Mobile DTV Will Be Everywhere At NAB Show
Broadcasters led by NBC and Fox have promised to launch commercial mobile DTV service in the U.S. by the end of this year. And that ambition is reflected in the agenda and exhibition of the NAB Show, which open a week-long run in Las Vegas on April 9.
Experts will weigh in on a range of mobile DTV issues — from how to implement it to how to enhance it to how to make money from it.
At the heart of the mobile DTV agenda is a Super Session — “Mobile TV: A Path to the Future” — slated for Monday, April 11, at 2:30 p.m. in Room S222.

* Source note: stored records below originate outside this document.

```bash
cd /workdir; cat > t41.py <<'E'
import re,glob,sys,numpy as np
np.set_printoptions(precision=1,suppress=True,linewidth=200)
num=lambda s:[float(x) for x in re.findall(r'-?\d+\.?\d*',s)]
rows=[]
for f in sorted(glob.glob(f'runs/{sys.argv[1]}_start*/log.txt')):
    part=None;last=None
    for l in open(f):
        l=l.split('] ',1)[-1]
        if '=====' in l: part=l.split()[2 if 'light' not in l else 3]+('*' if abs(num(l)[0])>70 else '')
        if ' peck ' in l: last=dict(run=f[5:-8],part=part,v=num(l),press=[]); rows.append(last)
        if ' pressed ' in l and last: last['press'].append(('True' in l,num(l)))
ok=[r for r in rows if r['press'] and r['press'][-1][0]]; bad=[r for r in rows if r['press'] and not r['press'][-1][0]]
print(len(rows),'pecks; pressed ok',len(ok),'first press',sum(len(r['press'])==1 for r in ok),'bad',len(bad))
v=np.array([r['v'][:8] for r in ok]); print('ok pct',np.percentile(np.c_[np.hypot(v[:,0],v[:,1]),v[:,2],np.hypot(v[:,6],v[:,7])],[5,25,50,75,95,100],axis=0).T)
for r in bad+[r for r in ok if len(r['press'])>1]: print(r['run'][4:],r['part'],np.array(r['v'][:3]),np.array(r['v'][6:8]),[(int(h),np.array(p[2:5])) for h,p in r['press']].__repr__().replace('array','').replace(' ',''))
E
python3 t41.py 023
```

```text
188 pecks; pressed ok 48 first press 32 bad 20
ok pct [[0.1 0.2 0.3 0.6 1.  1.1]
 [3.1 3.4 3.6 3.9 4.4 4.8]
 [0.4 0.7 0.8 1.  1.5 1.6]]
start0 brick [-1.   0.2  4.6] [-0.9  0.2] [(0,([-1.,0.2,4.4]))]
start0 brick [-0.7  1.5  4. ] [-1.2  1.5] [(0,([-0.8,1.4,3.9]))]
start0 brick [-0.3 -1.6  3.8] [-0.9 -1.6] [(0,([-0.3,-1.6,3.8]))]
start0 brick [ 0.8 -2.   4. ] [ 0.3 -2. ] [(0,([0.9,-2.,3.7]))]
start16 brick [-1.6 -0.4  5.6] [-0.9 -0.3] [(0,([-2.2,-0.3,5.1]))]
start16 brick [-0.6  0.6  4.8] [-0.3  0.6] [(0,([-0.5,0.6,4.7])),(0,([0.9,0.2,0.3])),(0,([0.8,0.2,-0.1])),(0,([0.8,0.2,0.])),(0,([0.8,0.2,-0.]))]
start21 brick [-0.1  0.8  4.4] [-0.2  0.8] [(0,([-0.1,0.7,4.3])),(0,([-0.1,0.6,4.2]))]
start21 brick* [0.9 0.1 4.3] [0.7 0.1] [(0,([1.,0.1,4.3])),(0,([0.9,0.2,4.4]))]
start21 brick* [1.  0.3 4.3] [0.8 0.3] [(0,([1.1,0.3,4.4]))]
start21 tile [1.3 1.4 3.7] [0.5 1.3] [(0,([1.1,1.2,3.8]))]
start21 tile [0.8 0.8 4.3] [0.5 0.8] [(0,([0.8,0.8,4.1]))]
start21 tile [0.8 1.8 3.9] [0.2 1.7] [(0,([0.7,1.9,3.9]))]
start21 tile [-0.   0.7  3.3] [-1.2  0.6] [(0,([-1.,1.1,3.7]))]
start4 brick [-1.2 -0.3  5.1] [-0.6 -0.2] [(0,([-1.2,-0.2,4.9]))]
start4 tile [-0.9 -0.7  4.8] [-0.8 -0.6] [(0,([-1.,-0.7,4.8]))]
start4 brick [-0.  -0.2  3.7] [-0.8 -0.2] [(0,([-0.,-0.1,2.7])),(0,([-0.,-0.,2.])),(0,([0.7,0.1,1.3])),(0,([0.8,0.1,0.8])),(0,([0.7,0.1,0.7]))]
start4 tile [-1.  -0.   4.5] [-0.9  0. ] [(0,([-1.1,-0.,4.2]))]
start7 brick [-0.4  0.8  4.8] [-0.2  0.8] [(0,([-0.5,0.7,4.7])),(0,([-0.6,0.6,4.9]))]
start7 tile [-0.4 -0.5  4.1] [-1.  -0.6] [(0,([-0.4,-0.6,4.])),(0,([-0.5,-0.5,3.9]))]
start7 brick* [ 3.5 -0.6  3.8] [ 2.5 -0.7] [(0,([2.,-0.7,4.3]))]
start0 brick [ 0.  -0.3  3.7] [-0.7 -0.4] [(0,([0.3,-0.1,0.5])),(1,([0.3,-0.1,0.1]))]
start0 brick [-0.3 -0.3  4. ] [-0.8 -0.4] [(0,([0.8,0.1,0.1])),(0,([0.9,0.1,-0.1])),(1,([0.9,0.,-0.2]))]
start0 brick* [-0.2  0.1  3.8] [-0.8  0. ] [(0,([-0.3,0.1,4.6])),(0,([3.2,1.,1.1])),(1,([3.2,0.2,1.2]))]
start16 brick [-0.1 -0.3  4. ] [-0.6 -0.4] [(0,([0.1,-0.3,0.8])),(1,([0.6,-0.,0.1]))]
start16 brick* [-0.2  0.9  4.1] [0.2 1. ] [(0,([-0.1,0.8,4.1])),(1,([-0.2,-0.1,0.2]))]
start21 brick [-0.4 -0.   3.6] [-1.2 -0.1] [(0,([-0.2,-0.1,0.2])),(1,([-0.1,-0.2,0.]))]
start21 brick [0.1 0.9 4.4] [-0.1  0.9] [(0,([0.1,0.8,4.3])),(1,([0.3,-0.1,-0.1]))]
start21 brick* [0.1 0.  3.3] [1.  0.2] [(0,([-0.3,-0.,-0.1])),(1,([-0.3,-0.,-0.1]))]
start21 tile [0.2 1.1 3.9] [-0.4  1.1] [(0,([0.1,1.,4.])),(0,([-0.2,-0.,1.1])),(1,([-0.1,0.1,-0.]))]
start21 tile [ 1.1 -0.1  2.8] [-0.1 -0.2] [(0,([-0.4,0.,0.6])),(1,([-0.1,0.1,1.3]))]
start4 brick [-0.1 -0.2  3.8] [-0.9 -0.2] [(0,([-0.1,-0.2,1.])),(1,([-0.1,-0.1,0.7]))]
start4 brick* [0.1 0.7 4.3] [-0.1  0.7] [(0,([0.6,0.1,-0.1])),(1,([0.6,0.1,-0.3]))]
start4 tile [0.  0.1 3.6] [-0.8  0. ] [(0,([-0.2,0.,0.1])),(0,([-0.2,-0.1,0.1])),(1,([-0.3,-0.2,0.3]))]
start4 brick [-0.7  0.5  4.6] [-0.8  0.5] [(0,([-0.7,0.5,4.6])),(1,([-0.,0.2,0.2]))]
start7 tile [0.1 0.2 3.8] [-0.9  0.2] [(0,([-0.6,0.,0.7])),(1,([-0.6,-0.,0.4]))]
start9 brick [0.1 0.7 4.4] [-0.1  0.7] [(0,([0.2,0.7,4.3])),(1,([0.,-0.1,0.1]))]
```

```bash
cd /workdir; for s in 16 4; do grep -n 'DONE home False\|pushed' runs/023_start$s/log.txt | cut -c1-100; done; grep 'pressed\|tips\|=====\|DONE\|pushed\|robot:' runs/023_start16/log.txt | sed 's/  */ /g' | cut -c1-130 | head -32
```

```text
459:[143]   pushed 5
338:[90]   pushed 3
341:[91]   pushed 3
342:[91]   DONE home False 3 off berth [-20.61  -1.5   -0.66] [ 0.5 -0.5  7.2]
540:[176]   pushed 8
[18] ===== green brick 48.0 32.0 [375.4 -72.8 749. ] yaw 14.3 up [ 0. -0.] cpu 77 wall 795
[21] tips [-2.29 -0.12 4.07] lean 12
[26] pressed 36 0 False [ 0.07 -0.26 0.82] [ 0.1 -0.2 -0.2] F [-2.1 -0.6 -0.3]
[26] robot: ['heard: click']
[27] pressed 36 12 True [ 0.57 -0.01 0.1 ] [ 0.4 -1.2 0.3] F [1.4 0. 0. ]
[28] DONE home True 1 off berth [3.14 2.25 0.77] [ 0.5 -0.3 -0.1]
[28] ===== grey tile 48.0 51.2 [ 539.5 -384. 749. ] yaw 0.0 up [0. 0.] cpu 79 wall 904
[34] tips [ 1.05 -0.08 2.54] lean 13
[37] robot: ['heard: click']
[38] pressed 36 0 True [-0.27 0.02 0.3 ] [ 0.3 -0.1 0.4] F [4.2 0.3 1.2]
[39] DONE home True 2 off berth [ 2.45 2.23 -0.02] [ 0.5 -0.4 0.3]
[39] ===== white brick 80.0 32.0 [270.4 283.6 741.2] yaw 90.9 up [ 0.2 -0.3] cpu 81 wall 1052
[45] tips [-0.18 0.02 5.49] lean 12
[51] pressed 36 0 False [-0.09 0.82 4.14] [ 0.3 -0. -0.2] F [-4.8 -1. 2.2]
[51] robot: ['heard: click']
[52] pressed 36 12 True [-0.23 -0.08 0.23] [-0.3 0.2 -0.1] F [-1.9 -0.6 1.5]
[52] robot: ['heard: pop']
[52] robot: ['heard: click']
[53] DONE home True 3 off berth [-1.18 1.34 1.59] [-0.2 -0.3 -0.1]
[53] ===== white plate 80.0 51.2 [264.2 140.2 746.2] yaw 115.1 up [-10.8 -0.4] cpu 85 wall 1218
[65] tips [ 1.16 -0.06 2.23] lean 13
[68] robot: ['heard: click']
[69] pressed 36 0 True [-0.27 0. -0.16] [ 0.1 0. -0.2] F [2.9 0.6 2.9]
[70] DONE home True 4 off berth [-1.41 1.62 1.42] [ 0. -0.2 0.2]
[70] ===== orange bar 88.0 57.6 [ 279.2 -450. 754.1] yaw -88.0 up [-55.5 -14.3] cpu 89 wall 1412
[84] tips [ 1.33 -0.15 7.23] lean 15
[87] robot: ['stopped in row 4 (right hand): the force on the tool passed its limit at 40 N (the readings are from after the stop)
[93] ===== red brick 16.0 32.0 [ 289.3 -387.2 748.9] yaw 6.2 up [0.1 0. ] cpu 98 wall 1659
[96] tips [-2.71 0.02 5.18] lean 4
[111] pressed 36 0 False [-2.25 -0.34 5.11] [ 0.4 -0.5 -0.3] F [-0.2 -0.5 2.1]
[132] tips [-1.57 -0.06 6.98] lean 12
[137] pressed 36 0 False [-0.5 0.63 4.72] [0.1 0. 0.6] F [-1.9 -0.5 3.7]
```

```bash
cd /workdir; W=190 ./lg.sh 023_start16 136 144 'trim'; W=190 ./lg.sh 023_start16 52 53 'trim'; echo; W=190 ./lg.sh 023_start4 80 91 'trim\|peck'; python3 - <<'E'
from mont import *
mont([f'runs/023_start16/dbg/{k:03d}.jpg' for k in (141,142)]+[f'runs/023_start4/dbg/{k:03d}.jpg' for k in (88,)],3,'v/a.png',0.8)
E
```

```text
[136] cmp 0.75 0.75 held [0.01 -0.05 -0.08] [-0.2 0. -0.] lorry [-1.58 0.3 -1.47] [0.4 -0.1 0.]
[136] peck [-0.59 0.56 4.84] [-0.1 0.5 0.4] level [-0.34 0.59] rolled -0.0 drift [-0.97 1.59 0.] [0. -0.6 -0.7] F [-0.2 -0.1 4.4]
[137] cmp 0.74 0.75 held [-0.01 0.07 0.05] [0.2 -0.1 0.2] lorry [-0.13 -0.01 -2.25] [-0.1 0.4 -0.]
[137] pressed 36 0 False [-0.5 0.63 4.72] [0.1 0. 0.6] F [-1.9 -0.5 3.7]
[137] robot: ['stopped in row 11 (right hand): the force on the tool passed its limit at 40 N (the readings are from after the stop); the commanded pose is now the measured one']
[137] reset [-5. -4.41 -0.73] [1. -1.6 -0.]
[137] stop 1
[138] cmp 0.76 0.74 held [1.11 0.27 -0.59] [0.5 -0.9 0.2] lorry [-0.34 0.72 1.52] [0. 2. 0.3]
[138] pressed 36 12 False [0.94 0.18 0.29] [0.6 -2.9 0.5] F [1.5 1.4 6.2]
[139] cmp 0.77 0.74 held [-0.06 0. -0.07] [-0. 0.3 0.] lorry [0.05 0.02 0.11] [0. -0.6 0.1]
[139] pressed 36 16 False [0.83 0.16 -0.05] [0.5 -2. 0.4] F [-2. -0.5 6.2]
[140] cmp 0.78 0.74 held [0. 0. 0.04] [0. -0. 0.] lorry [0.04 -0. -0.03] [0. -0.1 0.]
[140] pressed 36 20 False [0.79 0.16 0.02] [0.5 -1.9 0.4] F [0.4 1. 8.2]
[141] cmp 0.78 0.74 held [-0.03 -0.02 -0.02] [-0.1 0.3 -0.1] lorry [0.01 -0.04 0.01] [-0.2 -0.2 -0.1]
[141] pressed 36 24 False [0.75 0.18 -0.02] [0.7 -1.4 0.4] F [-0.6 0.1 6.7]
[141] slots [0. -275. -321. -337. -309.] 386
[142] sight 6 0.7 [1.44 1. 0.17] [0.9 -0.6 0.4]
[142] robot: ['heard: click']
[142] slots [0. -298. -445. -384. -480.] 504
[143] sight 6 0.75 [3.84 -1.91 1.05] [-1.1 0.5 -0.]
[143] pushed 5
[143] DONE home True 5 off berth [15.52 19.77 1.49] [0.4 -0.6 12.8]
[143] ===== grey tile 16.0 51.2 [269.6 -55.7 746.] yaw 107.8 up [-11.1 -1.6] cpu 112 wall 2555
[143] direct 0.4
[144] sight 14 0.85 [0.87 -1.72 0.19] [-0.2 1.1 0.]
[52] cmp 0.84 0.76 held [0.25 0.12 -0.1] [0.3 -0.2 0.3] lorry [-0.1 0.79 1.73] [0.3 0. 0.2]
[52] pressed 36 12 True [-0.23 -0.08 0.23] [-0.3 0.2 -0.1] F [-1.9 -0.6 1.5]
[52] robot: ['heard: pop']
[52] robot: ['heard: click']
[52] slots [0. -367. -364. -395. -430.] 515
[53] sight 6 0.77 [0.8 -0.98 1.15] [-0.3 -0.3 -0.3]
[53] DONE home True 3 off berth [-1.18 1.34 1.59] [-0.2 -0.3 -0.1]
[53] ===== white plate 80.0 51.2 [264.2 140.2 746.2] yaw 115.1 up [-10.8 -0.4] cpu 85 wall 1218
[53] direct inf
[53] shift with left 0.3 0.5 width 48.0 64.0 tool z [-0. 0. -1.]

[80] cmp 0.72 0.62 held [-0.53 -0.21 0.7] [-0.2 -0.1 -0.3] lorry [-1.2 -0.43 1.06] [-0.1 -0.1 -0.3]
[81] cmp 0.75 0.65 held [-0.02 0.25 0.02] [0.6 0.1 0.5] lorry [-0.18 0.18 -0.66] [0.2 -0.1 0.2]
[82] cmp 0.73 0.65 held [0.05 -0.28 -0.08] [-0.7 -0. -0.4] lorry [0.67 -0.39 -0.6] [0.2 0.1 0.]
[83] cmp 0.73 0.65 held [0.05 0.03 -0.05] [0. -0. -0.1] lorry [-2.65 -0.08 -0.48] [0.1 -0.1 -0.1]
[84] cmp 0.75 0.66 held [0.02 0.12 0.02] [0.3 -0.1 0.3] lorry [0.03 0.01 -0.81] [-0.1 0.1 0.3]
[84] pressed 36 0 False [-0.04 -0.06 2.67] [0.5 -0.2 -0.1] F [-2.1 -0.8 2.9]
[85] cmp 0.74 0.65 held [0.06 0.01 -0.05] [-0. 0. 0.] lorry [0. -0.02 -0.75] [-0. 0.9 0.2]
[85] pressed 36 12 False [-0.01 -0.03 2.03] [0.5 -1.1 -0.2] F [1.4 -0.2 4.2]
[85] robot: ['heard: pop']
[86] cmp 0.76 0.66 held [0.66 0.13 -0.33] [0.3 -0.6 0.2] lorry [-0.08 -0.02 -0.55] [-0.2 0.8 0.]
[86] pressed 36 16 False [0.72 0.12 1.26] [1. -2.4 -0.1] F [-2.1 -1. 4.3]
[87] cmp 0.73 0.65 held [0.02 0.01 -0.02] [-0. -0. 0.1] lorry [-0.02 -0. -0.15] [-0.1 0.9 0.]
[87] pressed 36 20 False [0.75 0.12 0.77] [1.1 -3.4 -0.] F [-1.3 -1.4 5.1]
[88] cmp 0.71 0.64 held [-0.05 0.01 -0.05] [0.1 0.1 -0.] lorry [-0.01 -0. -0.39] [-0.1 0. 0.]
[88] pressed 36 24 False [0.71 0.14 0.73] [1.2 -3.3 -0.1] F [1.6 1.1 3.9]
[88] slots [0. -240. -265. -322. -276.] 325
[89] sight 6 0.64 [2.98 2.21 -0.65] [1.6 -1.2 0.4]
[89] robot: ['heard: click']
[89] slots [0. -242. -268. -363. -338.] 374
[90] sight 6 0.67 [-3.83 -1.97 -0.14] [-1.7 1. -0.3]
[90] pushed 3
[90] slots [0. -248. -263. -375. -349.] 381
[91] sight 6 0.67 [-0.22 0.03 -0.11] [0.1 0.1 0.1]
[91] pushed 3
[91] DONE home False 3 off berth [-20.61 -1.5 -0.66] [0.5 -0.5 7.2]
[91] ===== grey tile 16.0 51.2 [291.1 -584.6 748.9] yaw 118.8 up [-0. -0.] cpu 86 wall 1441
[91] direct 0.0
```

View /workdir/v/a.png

“We will look at several areas of mobile TV,” said Gary Arlen, president of Arlen Communications, who will moderate. “We’ll look for a revenue model — a business model for it. Whether it uses advertising or is paid for by consumers. We will look at how broadcasting competes with other wireless Internet services including apps for broadcasters.”
Arlen said stations that already offer branded mobile iPad and iPhone apps for their viewers could be competing with themselves when transmitting mobile DTV. The panel, he said, will examine that issue.
“We will also have people on the panel from the Mobile Content Venture [Erik Moreno, SVP, corporate development, Fox] as well as the Mobile500 Alliance [Randa Minkarah, SVP, revenue and business development, Fisher Communications].
“These are the two groups who are developing content for mobile television. I want to see how they will work together, how they will compete and, more importantly, how outsiders envision their services. We’ll also discuss what it will take for mobile TV to become a ’mainstream’ service, and we’ll try to identify some realistic timetables for this process.”
In addition to Moreno and Minkarah, the panel will feature Saul Berman, global strategy and change services leader at IBM Global Business Services; John Elliott, partner, Accenture Mobility; John Fletcher, analyst, SNL Kagan; and Loren Lasley, VP worldwide sales, Siano Mobile Silicon.
Organizers of the NAB Engineering Conference have put together an entire afternoon (Sunday, April 10, in Room S219 starting at 1 p.m.) to address various aspects of mobile DTV.
Planned presentations include a review of the three-year effort to develop the service; an update on the field testing; a look at gap fillers, repeaters and translators; an examination of studio-to-transmitter links; a discussion of distributed antenna repeater systems; and a look at non-obvious considerations for adding mobile DTV to a broadcast station.
“The headline is the mobile DTV system is rapidly moving from a period of standardization to one of implementation,” said Jerry Whitaker, VP of standards development at the Advanced Television Systems Committee, who will open the session with a status report on the technology.
“The services are now being built out, business plans are being developed and it’s becoming a marketplace entity as opposed to being in trials and tests. The rollout begins in earnest this year. This is the year that broadcast stations want to put mobile on the air and are indeed acting on that.”
Whitaker said there's a high level of interest in mobile DTV. “Mobile DTV has many facets to it,” he said. “There’s the technology of getting it on the air. There are the business issues of how to monetize it. There are service trade-offs like how do you divide up the through-put of content. There’s new codec technology, and — on the audio side — how to manage the dynamic range for mobile devices versus in the living room at home.”
Added just this week is a session called “Emergency Alerts in Mobile TV,” which will feature a group of Japanese broadcasters describing their experiences with mobile television during the recent Japanese earthquake and tsunami. It will be held Tuesday, April 12, at 10:30 a.m. in room N249. Among other things, the session will address incorporating the Japanese emergency alert system into U.S. mobile DTV.
As part of the “Improving Mobile TV Reception” session, to be held on Thursday, April 14, at 10 a.m. in room S226, William Meintel, a partner in Meintel, Sgrignoli & Wallace, will discuss field testing of the mobile DTV standard by his firm, which indicates “there is a serious need for a new service prediction model.”
Meintel’s paper will proffer a new service prediction model based on field data integrated with propagation theory, receiver specifications, terrain data, land use data and available local environmental data.
In the North Hall of the convention center (N4036), the Open Mobile Video Coalition (OMVC) and the Advanced Television Systems Committee (ATSC), together with NAB, will sponsor the Mobile DTV Pavilion, a showcase of the evolving mobile DTV receiver technology.
Ten companies are participating: LG Electronics, Hauppauge Computer Works, DTVinteractive, Pixtree, Mobile Content Venture, Triveni, The Mobile500 Alliance, Crest Technology, Decontis and Axel Technology.